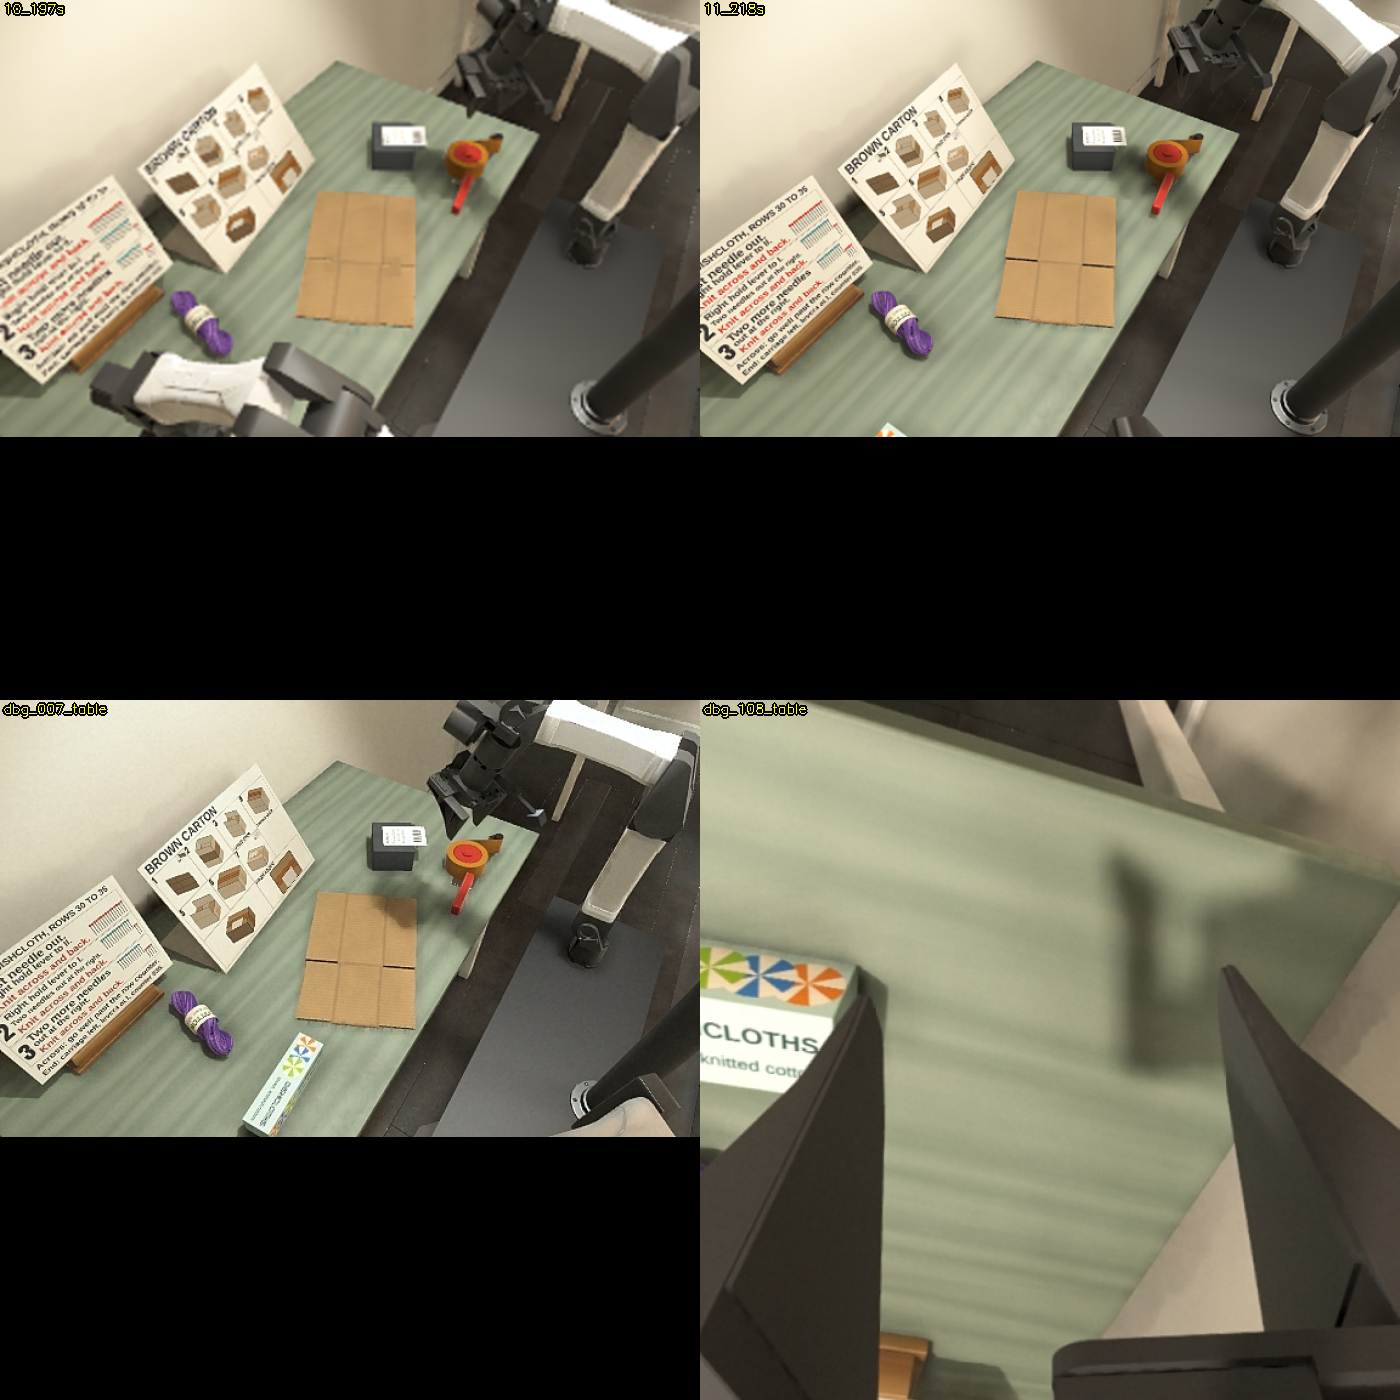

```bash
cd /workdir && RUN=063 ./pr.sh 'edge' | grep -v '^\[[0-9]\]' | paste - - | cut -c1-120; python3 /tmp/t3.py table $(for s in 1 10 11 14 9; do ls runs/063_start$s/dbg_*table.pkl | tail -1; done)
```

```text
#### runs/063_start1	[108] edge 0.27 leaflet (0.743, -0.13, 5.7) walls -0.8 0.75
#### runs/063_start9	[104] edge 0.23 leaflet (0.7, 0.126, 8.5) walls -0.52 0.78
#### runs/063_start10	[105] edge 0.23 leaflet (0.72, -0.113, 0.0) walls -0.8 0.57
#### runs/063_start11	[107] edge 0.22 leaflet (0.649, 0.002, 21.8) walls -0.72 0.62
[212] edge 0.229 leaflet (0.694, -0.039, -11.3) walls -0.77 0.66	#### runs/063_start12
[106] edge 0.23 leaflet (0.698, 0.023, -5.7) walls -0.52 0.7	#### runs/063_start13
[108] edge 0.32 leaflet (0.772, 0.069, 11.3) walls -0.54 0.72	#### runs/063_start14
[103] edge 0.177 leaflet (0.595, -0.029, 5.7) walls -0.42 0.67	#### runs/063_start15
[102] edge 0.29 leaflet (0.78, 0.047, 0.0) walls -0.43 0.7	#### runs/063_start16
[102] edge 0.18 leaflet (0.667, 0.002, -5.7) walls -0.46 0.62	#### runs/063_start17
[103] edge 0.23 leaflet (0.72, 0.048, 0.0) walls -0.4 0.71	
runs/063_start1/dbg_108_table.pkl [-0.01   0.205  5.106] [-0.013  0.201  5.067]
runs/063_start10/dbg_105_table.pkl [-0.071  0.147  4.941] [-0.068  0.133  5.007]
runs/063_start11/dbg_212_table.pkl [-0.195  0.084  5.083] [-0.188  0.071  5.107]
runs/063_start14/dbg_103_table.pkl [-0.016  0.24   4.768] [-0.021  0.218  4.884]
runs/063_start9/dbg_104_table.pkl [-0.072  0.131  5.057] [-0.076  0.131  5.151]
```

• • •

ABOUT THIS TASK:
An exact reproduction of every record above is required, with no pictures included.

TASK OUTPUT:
```bash
cd /workdir && RUN=063 ./pr.sh 'edge' | grep -v '^\[[0-9]\]' | paste - - | cut -c1-120; python3 /tmp/t3.py table $(for s in 1 10 11 14 9; do ls runs/063_start$s/dbg_*table.pkl | tail -1; done)
```

```text
#### runs/063_start1	[108] edge 0.27 leaflet (0.743, -0.13, 5.7) walls -0.8 0.75
#### runs/063_start9	[104] edge 0.23 leaflet (0.7, 0.126, 8.5) walls -0.52 0.78
#### runs/063_start10	[105] edge 0.23 leaflet (0.72, -0.113, 0.0) walls -0.8 0.57
#### runs/063_start11	[107] edge 0.22 leaflet (0.649, 0.002, 21.8) walls -0.72 0.62
[212] edge 0.229 leaflet (0.694, -0.039, -11.3) walls -0.77 0.66	#### runs/063_start12
[106] edge 0.23 leaflet (0.698, 0.023, -5.7) walls -0.52 0.7	#### runs/063_start13
[108] edge 0.32 leaflet (0.772, 0.069, 11.3) walls -0.54 0.72	#### runs/063_start14
[103] edge 0.177 leaflet (0.595, -0.029, 5.7) walls -0.42 0.67	#### runs/063_start15
[102] edge 0.29 leaflet (0.78, 0.047, 0.0) walls -0.43 0.7	#### runs/063_start16
[102] edge 0.18 leaflet (0.667, 0.002, -5.7) walls -0.46 0.62	#### runs/063_start17
[103] edge 0.23 leaflet (0.72, 0.048, 0.0) walls -0.4 0.71	
runs/063_start1/dbg_108_table.pkl [-0.01   0.205  5.106] [-0.013  0.201  5.067]
runs/063_start10/dbg_105_table.pkl [-0.071  0.147  4.941] [-0.068  0.133  5.007]
runs/063_start11/dbg_212_table.pkl [-0.195  0.084  5.083] [-0.188  0.071  5.107]
runs/063_start14/dbg_103_table.pkl [-0.016  0.24   4.768] [-0.021  0.218  4.884]
runs/063_start9/dbg_104_table.pkl [-0.072  0.131  5.057] [-0.076  0.131  5.151]
```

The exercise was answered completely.